一方で、そのような分断が既に解消されつつある事例も、私が関わった案件から思いつきました。例えば、テナントとして外資系のデータセンターが入るようなビルは、施工時のデータが完全に「見える化」されています。データセンターはそのビルに何か障害があった場合に即時復旧が求められるので、施工時時点で建築データの管理基準が徹底されているんです。外からは見えない基礎工事部分は、すべて写真に撮って保存しなければならないし、中に入っている空調機器などの製造番号もすべて記録され、そのデータは施工側から運用側に引き継がれることが義務付けられています。これは、エンドユーザーの即時復旧というニーズに焦点をあてると、間係者間の分断はなくなるという事例だと思います。

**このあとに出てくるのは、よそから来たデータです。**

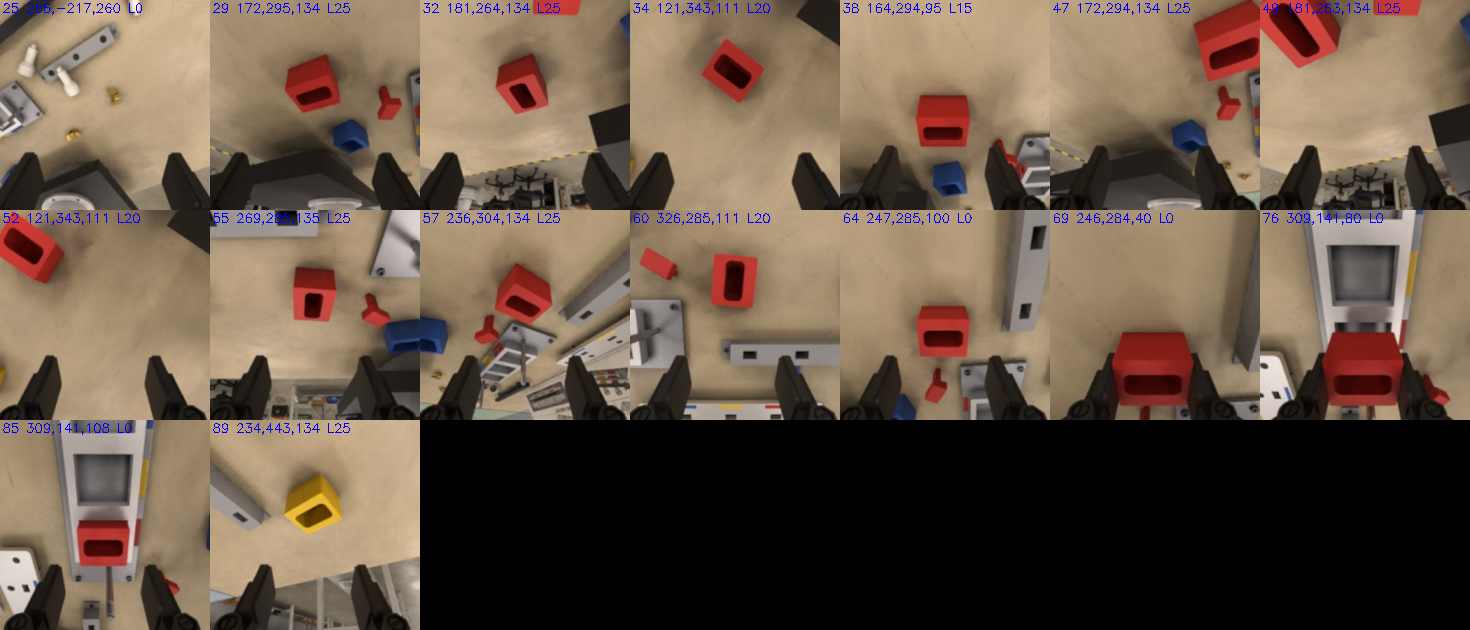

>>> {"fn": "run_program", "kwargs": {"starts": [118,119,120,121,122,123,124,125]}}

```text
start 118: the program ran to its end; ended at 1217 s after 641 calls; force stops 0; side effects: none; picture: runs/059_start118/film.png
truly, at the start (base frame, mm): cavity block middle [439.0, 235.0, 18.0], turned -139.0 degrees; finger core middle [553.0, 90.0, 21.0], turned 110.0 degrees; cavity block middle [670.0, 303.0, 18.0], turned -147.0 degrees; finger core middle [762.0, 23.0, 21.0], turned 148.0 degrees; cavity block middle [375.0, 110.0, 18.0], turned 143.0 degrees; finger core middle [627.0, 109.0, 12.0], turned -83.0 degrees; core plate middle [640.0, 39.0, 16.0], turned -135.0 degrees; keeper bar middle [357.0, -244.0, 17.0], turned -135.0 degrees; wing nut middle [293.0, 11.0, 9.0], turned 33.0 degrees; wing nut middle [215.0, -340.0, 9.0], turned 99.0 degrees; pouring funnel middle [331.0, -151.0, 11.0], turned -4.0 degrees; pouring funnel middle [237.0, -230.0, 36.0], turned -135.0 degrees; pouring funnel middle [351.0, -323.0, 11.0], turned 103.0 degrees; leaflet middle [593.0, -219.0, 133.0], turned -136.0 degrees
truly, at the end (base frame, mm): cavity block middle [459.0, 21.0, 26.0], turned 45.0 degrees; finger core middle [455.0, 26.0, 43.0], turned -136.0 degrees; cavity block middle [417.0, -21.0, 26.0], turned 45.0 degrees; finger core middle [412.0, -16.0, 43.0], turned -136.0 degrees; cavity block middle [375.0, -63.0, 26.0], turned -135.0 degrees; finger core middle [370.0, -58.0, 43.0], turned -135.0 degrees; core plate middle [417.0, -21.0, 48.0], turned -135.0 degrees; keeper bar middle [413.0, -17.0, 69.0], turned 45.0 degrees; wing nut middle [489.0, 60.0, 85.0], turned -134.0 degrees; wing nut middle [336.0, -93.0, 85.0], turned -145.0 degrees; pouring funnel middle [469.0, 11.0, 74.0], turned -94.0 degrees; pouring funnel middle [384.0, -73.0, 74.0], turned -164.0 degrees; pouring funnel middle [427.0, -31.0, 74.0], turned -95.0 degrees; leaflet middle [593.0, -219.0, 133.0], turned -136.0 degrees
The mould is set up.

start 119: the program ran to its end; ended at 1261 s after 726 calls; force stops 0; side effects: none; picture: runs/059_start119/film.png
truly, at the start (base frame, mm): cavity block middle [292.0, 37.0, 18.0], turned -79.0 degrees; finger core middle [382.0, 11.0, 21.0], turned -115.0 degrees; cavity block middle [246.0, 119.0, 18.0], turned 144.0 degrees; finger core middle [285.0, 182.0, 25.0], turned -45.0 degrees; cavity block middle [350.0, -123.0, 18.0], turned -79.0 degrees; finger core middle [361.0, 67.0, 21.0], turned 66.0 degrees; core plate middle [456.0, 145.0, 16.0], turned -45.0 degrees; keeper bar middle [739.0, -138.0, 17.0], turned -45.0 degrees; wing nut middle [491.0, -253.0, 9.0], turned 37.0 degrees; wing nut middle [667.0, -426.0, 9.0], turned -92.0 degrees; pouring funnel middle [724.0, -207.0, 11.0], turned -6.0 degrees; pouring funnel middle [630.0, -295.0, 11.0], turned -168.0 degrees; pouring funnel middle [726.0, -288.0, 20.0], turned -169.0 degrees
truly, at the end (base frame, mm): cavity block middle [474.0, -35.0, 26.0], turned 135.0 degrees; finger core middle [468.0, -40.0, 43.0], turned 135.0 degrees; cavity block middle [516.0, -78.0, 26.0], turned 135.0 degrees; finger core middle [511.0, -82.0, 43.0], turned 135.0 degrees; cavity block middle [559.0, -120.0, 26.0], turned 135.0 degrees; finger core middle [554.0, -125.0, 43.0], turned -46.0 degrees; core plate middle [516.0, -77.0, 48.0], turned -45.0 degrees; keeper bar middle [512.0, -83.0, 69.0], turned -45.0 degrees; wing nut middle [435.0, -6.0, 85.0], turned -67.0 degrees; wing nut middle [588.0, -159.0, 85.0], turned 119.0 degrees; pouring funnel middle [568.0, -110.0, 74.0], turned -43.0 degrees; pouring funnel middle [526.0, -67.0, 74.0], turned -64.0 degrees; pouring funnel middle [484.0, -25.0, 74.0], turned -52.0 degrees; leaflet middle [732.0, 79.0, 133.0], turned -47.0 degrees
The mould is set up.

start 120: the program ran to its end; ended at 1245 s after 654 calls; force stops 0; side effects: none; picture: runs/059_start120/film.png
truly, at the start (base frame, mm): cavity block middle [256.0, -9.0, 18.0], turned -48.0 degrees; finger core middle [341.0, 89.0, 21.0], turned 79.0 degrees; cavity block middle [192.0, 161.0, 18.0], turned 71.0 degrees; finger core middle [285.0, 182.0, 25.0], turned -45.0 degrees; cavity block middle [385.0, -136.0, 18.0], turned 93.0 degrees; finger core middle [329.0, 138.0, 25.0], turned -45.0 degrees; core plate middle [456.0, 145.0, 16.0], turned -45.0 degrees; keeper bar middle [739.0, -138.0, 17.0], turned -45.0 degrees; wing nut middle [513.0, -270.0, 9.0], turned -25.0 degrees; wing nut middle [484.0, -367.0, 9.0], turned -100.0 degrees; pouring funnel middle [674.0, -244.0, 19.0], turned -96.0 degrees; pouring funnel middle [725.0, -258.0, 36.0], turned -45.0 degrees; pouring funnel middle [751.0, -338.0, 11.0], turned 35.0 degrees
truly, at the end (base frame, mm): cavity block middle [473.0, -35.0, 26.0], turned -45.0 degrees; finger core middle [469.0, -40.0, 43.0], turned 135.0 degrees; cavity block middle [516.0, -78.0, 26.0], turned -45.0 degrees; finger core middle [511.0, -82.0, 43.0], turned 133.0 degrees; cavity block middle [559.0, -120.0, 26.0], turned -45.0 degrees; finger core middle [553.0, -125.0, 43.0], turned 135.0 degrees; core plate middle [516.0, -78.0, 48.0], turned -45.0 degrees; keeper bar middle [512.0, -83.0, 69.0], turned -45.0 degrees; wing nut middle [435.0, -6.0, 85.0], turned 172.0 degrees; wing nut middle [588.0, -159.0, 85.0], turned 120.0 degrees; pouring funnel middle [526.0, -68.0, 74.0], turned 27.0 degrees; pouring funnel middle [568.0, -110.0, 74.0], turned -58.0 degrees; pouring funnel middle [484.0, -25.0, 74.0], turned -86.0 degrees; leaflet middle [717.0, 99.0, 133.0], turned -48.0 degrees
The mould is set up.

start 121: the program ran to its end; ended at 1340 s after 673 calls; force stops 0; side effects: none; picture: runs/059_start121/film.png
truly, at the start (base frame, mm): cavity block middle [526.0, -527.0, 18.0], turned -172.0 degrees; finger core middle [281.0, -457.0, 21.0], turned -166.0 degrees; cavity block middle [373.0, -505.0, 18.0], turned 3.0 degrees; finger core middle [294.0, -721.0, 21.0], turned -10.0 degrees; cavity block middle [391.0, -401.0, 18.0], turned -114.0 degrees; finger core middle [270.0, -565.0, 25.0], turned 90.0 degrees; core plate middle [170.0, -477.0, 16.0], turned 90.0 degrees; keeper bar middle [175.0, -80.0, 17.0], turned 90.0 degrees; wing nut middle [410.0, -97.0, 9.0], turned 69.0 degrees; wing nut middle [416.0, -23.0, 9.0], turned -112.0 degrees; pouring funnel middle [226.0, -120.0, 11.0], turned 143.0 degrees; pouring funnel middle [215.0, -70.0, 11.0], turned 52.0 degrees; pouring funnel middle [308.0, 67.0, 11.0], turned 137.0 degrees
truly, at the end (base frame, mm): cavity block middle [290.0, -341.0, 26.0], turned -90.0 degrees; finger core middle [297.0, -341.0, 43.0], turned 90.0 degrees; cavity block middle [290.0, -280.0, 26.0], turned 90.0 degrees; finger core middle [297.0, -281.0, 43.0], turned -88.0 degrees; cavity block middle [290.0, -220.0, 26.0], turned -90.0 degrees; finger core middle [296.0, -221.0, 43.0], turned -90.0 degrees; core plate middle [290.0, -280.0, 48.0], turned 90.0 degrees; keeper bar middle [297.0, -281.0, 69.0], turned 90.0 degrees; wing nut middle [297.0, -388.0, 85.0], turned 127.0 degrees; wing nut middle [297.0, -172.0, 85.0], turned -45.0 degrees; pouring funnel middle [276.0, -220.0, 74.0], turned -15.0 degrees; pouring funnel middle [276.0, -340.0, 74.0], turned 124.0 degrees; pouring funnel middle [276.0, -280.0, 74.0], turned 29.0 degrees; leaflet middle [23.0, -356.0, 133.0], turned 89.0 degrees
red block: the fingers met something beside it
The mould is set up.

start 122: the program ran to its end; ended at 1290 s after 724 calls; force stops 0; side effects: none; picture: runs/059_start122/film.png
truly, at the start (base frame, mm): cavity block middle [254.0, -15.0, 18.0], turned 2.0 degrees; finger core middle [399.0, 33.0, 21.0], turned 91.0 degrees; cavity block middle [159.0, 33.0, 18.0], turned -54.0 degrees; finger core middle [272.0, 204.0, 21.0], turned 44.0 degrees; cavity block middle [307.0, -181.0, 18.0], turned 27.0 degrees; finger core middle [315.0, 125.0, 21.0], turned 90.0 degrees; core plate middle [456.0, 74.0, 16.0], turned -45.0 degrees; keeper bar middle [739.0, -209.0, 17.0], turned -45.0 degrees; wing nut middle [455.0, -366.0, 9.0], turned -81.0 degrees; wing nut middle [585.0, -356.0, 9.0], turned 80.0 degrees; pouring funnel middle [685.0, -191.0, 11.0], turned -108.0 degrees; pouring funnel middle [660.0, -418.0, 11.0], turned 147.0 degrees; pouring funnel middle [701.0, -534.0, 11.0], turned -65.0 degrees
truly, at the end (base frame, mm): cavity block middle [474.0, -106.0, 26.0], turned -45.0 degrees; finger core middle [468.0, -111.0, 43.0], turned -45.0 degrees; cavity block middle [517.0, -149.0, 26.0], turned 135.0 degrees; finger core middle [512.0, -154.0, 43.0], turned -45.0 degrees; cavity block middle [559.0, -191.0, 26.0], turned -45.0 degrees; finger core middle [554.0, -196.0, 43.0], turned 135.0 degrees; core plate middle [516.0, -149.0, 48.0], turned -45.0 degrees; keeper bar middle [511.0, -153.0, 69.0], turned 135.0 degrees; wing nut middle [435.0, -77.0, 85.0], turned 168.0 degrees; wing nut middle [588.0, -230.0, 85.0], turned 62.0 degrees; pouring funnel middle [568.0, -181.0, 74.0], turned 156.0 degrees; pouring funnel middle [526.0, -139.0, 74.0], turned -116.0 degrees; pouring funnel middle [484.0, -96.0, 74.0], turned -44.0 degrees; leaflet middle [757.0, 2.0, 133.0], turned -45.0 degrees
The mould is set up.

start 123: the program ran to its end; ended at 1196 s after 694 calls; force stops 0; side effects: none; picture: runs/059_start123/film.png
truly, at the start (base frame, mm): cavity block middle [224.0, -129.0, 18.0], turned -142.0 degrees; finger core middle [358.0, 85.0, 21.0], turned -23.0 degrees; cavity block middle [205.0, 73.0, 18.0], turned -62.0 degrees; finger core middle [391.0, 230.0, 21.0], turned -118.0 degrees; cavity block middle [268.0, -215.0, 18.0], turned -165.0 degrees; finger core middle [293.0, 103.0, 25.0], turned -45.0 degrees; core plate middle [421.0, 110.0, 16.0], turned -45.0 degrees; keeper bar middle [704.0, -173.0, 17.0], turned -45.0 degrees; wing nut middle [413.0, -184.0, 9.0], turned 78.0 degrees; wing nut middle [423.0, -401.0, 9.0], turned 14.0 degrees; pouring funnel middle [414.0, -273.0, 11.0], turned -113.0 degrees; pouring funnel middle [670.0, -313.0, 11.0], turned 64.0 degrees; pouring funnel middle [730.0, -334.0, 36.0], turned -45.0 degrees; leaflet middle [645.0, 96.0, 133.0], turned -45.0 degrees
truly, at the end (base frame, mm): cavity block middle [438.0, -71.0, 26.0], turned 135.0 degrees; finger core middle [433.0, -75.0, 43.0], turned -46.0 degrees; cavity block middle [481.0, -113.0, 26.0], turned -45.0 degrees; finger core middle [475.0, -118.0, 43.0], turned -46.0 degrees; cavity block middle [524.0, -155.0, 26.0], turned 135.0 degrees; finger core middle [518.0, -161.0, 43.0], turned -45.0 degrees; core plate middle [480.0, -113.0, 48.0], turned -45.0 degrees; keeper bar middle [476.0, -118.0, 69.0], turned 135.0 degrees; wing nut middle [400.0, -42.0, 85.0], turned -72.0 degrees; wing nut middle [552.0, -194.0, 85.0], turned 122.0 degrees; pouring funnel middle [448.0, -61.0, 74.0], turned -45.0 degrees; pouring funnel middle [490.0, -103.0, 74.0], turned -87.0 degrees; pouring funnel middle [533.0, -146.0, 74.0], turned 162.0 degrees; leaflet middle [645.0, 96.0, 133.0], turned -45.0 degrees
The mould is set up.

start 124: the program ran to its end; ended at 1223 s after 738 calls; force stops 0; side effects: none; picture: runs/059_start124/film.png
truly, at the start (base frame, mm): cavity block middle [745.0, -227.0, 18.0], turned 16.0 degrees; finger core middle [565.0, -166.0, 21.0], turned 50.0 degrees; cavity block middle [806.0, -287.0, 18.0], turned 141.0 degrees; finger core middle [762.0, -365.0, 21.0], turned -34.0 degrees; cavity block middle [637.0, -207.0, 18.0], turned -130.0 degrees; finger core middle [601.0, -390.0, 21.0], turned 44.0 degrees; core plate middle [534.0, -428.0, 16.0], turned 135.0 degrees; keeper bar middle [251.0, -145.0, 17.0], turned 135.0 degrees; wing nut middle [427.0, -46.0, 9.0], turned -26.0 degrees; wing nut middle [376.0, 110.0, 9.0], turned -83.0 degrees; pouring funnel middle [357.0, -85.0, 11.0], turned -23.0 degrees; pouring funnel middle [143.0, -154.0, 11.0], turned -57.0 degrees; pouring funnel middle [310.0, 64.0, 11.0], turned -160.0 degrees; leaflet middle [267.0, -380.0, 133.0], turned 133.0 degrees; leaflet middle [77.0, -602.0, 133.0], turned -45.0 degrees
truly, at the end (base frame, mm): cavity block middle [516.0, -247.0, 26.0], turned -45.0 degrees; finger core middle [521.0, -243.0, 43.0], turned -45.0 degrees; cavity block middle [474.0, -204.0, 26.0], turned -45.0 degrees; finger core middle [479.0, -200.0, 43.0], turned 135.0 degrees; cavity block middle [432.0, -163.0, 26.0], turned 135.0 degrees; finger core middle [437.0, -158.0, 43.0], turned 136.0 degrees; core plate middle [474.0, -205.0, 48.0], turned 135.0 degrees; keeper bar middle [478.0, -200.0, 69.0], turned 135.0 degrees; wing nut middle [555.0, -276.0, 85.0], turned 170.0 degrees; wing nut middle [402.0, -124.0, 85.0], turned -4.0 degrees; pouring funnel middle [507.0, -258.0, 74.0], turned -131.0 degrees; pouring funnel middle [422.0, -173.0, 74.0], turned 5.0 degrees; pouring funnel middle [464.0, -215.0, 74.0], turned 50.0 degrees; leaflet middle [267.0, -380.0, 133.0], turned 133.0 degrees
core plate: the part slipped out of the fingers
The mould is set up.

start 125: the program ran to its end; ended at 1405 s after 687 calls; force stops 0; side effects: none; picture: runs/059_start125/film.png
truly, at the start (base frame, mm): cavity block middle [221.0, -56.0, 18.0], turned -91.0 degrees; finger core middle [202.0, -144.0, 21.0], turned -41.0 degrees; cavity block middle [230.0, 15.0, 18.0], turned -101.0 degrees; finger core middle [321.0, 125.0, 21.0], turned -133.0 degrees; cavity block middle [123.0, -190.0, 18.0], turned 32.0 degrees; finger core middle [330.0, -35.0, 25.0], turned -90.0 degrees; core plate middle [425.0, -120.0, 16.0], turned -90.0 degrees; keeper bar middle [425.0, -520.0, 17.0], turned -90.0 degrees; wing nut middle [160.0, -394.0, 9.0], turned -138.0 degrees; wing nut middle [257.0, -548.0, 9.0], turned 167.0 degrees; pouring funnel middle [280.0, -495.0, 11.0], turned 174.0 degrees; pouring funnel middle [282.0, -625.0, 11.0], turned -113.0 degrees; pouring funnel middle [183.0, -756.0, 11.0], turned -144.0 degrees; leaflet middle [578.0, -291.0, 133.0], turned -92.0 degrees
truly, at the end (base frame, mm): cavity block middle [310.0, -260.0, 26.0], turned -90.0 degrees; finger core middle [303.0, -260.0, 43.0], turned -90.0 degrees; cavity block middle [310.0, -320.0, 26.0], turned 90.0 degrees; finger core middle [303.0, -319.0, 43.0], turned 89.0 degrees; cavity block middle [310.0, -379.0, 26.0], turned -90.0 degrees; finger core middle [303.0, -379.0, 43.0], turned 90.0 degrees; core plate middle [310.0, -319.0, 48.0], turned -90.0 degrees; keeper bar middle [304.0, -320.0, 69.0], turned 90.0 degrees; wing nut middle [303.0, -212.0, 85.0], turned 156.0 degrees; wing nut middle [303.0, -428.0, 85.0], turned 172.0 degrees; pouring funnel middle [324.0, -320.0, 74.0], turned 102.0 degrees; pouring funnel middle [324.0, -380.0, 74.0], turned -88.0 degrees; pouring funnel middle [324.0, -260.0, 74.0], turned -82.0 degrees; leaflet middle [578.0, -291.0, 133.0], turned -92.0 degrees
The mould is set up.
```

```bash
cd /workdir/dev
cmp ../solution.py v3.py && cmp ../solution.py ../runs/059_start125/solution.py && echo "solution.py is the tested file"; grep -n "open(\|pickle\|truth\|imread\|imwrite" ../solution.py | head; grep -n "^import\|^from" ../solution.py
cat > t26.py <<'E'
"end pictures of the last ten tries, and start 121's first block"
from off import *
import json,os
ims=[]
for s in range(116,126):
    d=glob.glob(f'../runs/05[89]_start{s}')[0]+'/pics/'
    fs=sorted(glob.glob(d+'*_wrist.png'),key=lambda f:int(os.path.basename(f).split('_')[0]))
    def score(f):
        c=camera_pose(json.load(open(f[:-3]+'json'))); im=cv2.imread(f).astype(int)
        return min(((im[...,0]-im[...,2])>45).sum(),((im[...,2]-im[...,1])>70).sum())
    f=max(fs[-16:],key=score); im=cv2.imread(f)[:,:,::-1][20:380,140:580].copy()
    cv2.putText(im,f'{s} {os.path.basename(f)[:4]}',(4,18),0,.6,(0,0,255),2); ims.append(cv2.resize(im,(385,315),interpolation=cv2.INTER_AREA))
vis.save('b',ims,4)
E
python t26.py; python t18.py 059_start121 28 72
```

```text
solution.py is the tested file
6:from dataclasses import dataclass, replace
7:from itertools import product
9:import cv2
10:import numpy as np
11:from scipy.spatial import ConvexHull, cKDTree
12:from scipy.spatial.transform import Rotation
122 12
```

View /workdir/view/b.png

ですので、加藤さんや岡本さんのようなDX企業における「研究所」のような中立的な組織が、エンドユーザー側のニーズに立脚したデータのデジタル化の大切さを啓発し、分断されている業界が統合されていくことを期待します。

同じような志を持つプレイヤー達と手を取り合って、業界全体を改善していきたい

岡本:先ほどの加藤さんの体験談は、データの保存と継承という「トレーサビリティの欠如」による不便さを物語っていますよね。この「不便さ」の解決に向けて、大江さんが紹介してくださったようなデータセンターで実現できている業者間の分断の消滅を、一般の方々に関係する住宅でも実現させていくことは、弊社の社会的な役割の1つだと強く思いました。

私は元々、企業間のM&Aをお手伝いする弁護士であったのですが、企業の売買と不動産の売買は、似ている部分があります。企業の買収監査を実施する際に、売り手企業から渡されるデータが過不足なく集約されていれば、買い手側は分析にかける時間やコスト、購入後に想定と違ったというリスクはかなり下がります。会社も住宅も、その中身の実体が「見える化」されていることが大切で、そうなれば企業や住宅という資産が社会で有効に使われていき、世の中はどんどん豊かになりますよね。

加藤:本当ですね。つまるところ、人が他者を信用して取引できる信頼のプラットフォームを社会に提供することが、DX企業の社会貢献の本質だと思います。岡本さんは、M&Aを扱う弁護士をご経験された後、メルカリ社で「個人間の信頼関係のプラットフォーム」を構築されたご経験をお持ちかと思います。それは、海外でも見られない、日本初の全く新しい仕組みだと理解しています。建設・不動産業界でも、こうした新しいプラットフォームをぜひ一緒につくっていきたいですね。

岡本:はい。私がアンドパッドに参画した理由は、建設業界の課題を解決することを通じて社会をより豊かにしていくという壮大な世界観です。そして建設DX研究所は、自社の足元のビジネスにとどまらず、業界や社会全体の未来を考えていくために活動していきます。伝統的な業界において、我々のようなIT企業は新参者ではありますが、それゆえに新しい視点やITノウハウで業界に貢献できるところもあるのではと思っています。同じ志を持つプレイヤー達とは積極的に手を取り合っていきたいです。

加藤:私共としても、建設DX研究所と岡本さんの挑戦を応援させてください。そして大江さんのようなプロフェッショナルな方々とも共に、社会が少しでも豊かで幸せに向かうような取り組みを続けていきたいと思います。

大江:そうですね。本日はとても有意義な時間を共有できたと思います。皆さん、ありがとうございました。